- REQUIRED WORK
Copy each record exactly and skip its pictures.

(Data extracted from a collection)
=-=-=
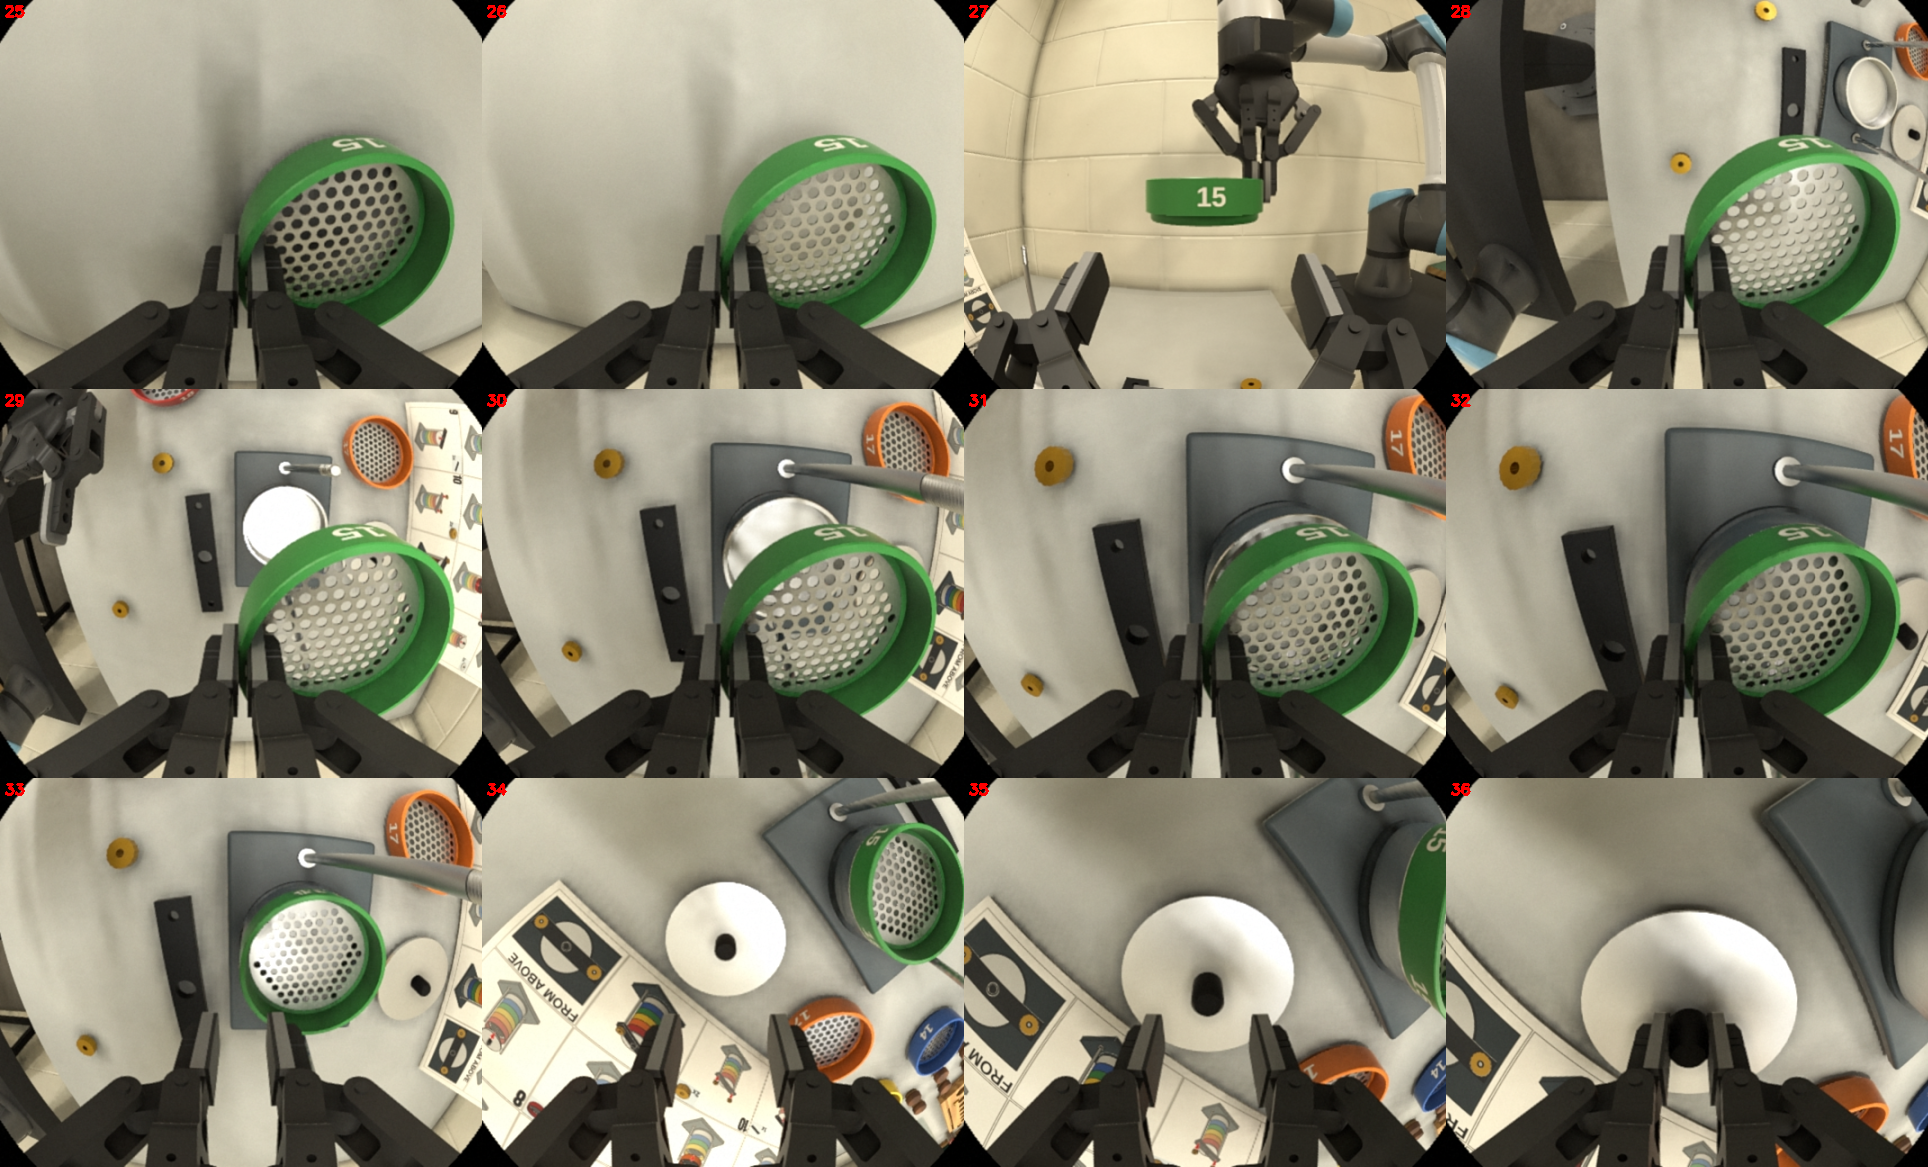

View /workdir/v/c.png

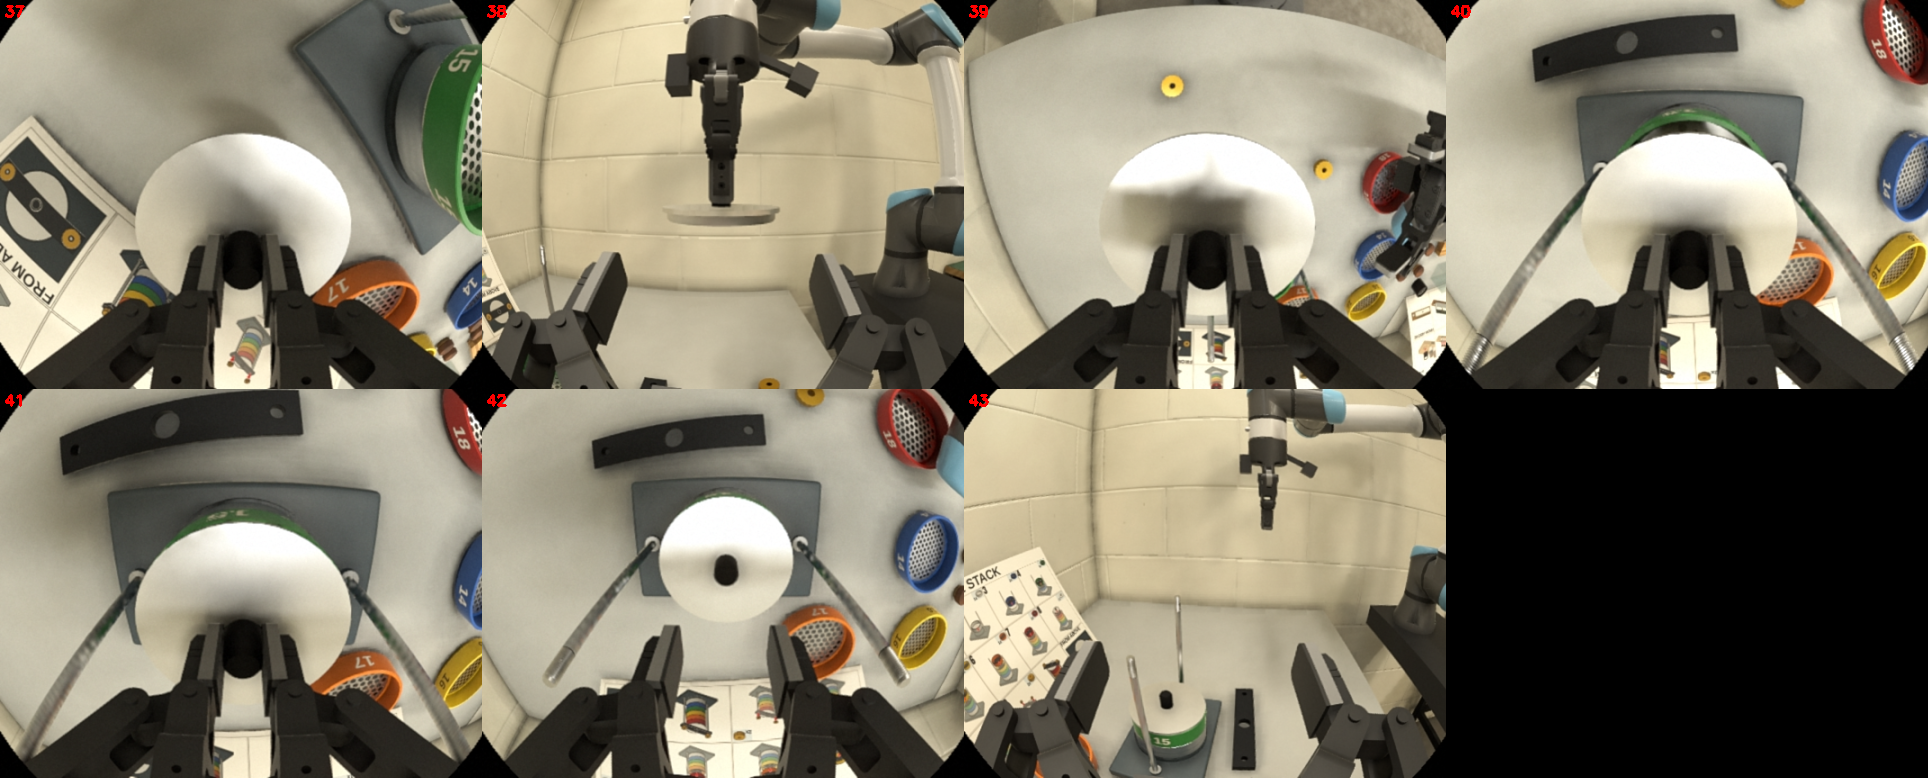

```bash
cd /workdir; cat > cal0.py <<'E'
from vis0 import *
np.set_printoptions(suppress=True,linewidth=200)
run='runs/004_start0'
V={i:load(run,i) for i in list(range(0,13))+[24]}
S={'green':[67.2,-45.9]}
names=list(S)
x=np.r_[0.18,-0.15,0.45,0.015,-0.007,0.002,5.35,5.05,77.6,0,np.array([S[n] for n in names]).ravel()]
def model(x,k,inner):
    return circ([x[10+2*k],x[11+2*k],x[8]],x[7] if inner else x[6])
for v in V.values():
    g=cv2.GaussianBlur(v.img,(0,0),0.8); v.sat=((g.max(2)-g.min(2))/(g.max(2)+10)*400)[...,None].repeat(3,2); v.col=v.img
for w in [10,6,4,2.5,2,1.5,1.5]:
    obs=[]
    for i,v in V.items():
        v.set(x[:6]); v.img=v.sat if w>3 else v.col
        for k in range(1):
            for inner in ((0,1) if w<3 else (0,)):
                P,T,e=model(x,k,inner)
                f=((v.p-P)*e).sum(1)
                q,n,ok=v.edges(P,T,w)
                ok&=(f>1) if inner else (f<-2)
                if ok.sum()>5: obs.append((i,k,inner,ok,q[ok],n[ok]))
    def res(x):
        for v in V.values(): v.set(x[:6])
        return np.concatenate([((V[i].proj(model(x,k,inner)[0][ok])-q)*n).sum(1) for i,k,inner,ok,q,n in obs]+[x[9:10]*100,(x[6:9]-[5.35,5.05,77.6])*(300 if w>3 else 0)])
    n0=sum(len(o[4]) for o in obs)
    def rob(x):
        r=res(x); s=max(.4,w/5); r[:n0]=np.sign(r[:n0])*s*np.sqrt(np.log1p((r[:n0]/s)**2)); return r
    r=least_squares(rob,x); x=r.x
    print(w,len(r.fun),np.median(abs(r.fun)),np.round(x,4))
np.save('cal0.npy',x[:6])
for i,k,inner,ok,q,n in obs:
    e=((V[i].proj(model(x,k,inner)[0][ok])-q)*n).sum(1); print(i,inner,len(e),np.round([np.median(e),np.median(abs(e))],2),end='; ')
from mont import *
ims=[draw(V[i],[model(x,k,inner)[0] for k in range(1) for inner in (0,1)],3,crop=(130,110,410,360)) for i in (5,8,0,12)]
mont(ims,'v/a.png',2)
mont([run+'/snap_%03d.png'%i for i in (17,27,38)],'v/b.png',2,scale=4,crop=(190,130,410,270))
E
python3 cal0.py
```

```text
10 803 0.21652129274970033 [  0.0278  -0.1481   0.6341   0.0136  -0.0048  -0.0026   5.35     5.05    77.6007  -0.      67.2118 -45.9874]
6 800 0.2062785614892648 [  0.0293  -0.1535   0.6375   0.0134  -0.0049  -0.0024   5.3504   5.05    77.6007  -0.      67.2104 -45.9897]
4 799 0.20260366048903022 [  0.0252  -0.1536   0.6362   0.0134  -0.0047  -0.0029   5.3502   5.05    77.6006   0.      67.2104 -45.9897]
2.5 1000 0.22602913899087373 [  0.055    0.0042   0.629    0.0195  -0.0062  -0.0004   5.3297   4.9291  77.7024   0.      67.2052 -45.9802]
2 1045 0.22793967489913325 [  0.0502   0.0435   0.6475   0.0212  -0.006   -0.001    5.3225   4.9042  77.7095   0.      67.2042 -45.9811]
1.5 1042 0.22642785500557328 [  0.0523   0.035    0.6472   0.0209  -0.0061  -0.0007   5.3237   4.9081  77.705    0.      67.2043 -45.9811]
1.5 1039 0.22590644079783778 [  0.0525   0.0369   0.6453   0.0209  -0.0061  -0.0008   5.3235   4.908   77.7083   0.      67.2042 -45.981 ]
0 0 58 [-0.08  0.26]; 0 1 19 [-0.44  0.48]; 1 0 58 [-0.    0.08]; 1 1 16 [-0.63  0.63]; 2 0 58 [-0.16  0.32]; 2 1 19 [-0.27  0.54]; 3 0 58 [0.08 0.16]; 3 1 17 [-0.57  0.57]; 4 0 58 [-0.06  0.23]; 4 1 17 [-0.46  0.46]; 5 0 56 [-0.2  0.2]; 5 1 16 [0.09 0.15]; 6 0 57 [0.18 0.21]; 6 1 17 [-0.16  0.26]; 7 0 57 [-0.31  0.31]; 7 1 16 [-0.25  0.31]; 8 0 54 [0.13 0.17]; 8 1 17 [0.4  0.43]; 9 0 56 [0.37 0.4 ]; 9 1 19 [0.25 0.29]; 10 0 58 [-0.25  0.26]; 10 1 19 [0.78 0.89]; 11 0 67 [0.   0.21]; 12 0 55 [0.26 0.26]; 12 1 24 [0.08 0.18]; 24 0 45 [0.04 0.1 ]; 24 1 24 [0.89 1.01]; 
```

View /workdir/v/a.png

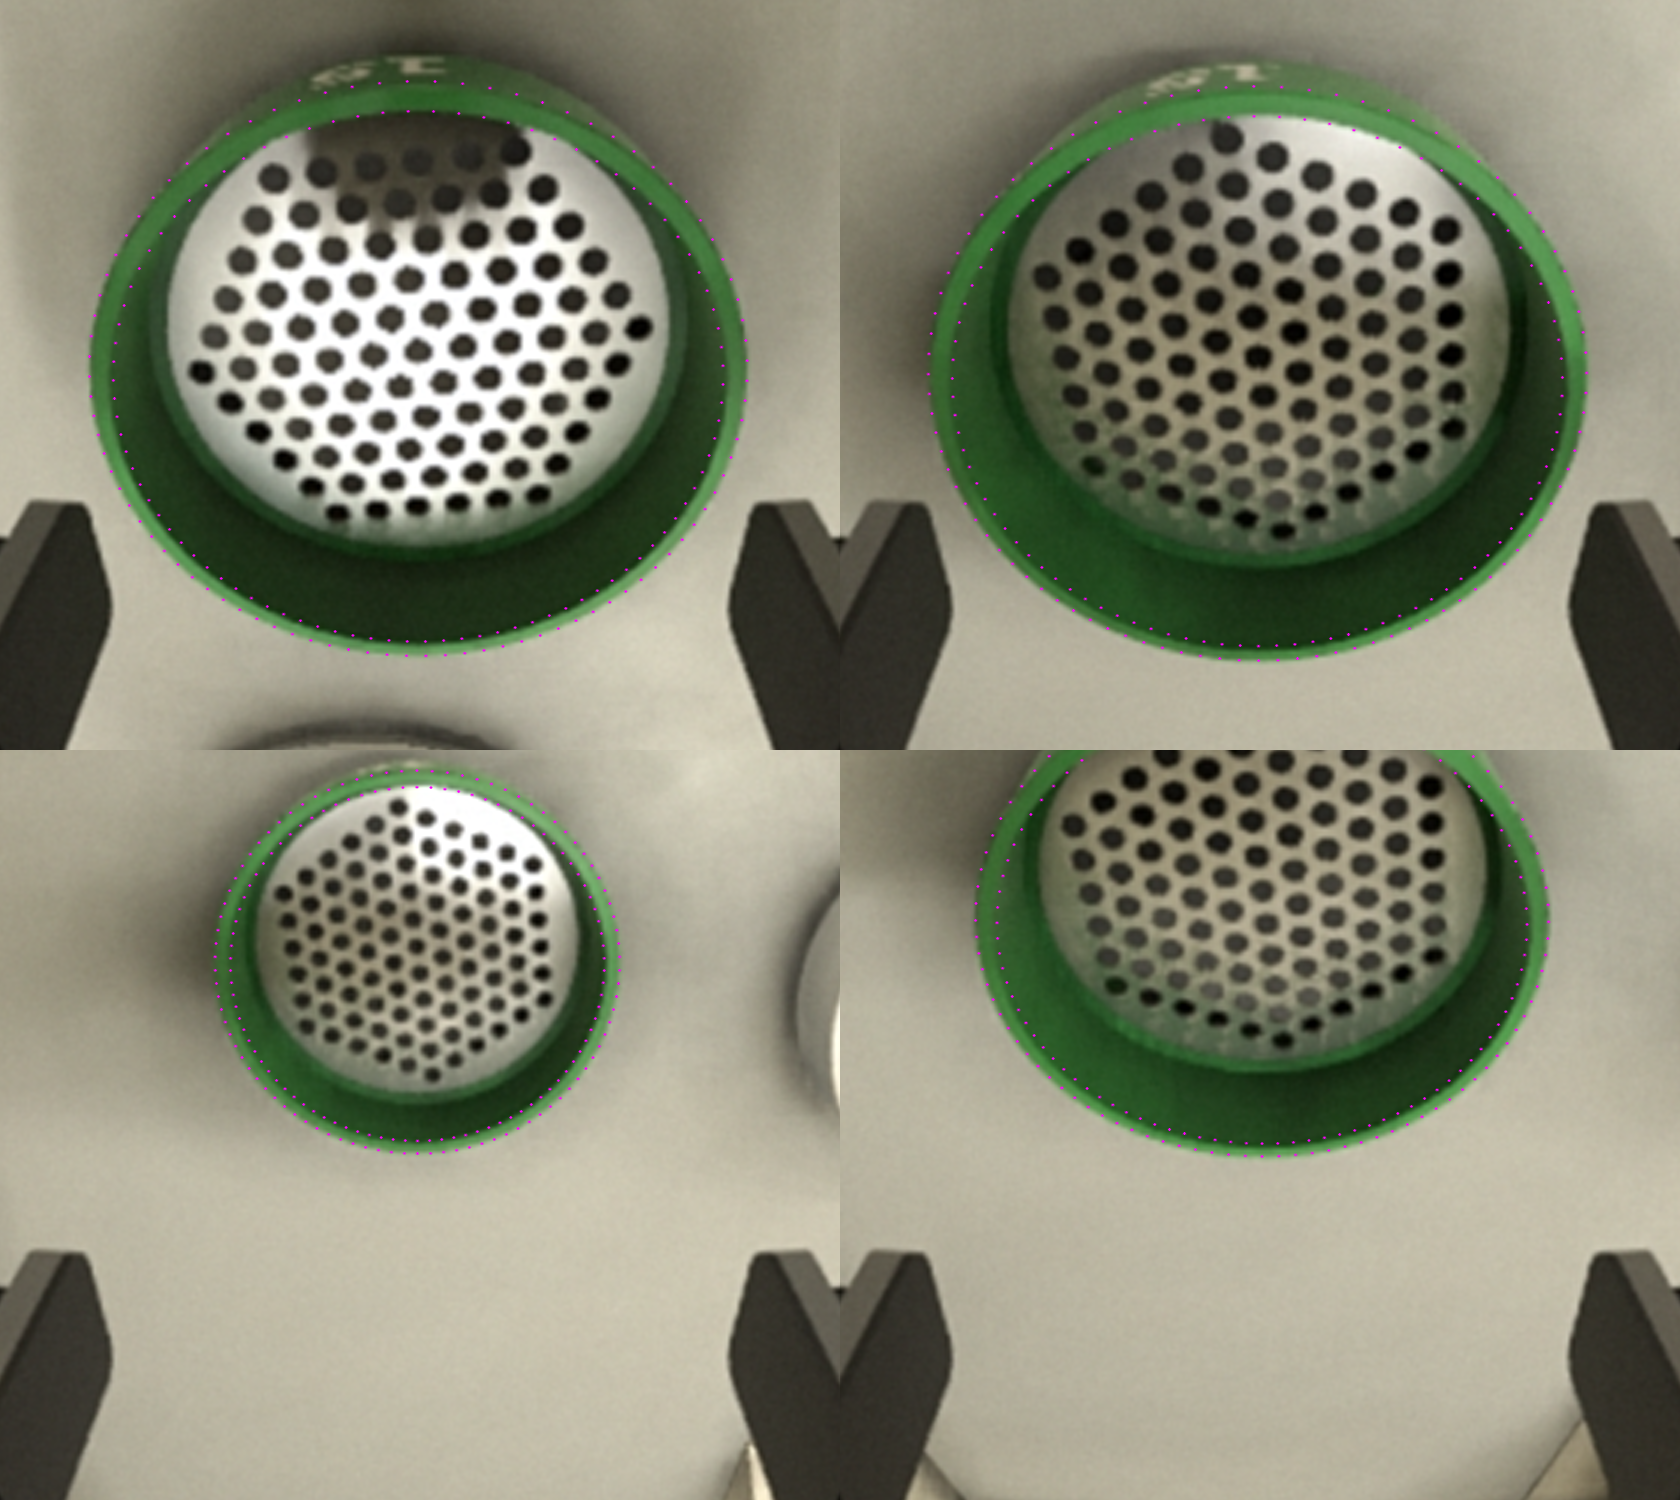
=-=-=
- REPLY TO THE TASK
View /workdir/v/c.png


```bash
cd /workdir; cat > cal0.py <<'E'
from vis0 import *
np.set_printoptions(suppress=True,linewidth=200)
run='runs/004_start0'
V={i:load(run,i) for i in list(range(0,13))+[24]}
S={'green':[67.2,-45.9]}
names=list(S)
x=np.r_[0.18,-0.15,0.45,0.015,-0.007,0.002,5.35,5.05,77.6,0,np.array([S[n] for n in names]).ravel()]
def model(x,k,inner):
    return circ([x[10+2*k],x[11+2*k],x[8]],x[7] if inner else x[6])
for v in V.values():
    g=cv2.GaussianBlur(v.img,(0,0),0.8); v.sat=((g.max(2)-g.min(2))/(g.max(2)+10)*400)[...,None].repeat(3,2); v.col=v.img
for w in [10,6,4,2.5,2,1.5,1.5]:
    obs=[]
    for i,v in V.items():
        v.set(x[:6]); v.img=v.sat if w>3 else v.col
        for k in range(1):
            for inner in ((0,1) if w<3 else (0,)):
                P,T,e=model(x,k,inner)
                f=((v.p-P)*e).sum(1)
                q,n,ok=v.edges(P,T,w)
                ok&=(f>1) if inner else (f<-2)
                if ok.sum()>5: obs.append((i,k,inner,ok,q[ok],n[ok]))
    def res(x):
        for v in V.values(): v.set(x[:6])
        return np.concatenate([((V[i].proj(model(x,k,inner)[0][ok])-q)*n).sum(1) for i,k,inner,ok,q,n in obs]+[x[9:10]*100,(x[6:9]-[5.35,5.05,77.6])*(300 if w>3 else 0)])
    n0=sum(len(o[4]) for o in obs)
    def rob(x):
        r=res(x); s=max(.4,w/5); r[:n0]=np.sign(r[:n0])*s*np.sqrt(np.log1p((r[:n0]/s)**2)); return r
    r=least_squares(rob,x); x=r.x
    print(w,len(r.fun),np.median(abs(r.fun)),np.round(x,4))
np.save('cal0.npy',x[:6])
for i,k,inner,ok,q,n in obs:
    e=((V[i].proj(model(x,k,inner)[0][ok])-q)*n).sum(1); print(i,inner,len(e),np.round([np.median(e),np.median(abs(e))],2),end='; ')
from mont import *
ims=[draw(V[i],[model(x,k,inner)[0] for k in range(1) for inner in (0,1)],3,crop=(130,110,410,360)) for i in (5,8,0,12)]
mont(ims,'v/a.png',2)
mont([run+'/snap_%03d.png'%i for i in (17,27,38)],'v/b.png',2,scale=4,crop=(190,130,410,270))
E
python3 cal0.py
```

```text
10 803 0.21652129274970033 [  0.0278  -0.1481   0.6341   0.0136  -0.0048  -0.0026   5.35     5.05    77.6007  -0.      67.2118 -45.9874]
6 800 0.2062785614892648 [  0.0293  -0.1535   0.6375   0.0134  -0.0049  -0.0024   5.3504   5.05    77.6007  -0.      67.2104 -45.9897]
4 799 0.20260366048903022 [  0.0252  -0.1536   0.6362   0.0134  -0.0047  -0.0029   5.3502   5.05    77.6006   0.      67.2104 -45.9897]
2.5 1000 0.22602913899087373 [  0.055    0.0042   0.629    0.0195  -0.0062  -0.0004   5.3297   4.9291  77.7024   0.      67.2052 -45.9802]
2 1045 0.22793967489913325 [  0.0502   0.0435   0.6475   0.0212  -0.006   -0.001    5.3225   4.9042  77.7095   0.      67.2042 -45.9811]
1.5 1042 0.22642785500557328 [  0.0523   0.035    0.6472   0.0209  -0.0061  -0.0007   5.3237   4.9081  77.705    0.      67.2043 -45.9811]
1.5 1039 0.22590644079783778 [  0.0525   0.0369   0.6453   0.0209  -0.0061  -0.0008   5.3235   4.908   77.7083   0.      67.2042 -45.981 ]
0 0 58 [-0.08  0.26]; 0 1 19 [-0.44  0.48]; 1 0 58 [-0.    0.08]; 1 1 16 [-0.63  0.63]; 2 0 58 [-0.16  0.32]; 2 1 19 [-0.27  0.54]; 3 0 58 [0.08 0.16]; 3 1 17 [-0.57  0.57]; 4 0 58 [-0.06  0.23]; 4 1 17 [-0.46  0.46]; 5 0 56 [-0.2  0.2]; 5 1 16 [0.09 0.15]; 6 0 57 [0.18 0.21]; 6 1 17 [-0.16  0.26]; 7 0 57 [-0.31  0.31]; 7 1 16 [-0.25  0.31]; 8 0 54 [0.13 0.17]; 8 1 17 [0.4  0.43]; 9 0 56 [0.37 0.4 ]; 9 1 19 [0.25 0.29]; 10 0 58 [-0.25  0.26]; 10 1 19 [0.78 0.89]; 11 0 67 [0.   0.21]; 12 0 55 [0.26 0.26]; 12 1 24 [0.08 0.18]; 24 0 45 [0.04 0.1 ]; 24 1 24 [0.89 1.01]; 
```

View /workdir/v/a.png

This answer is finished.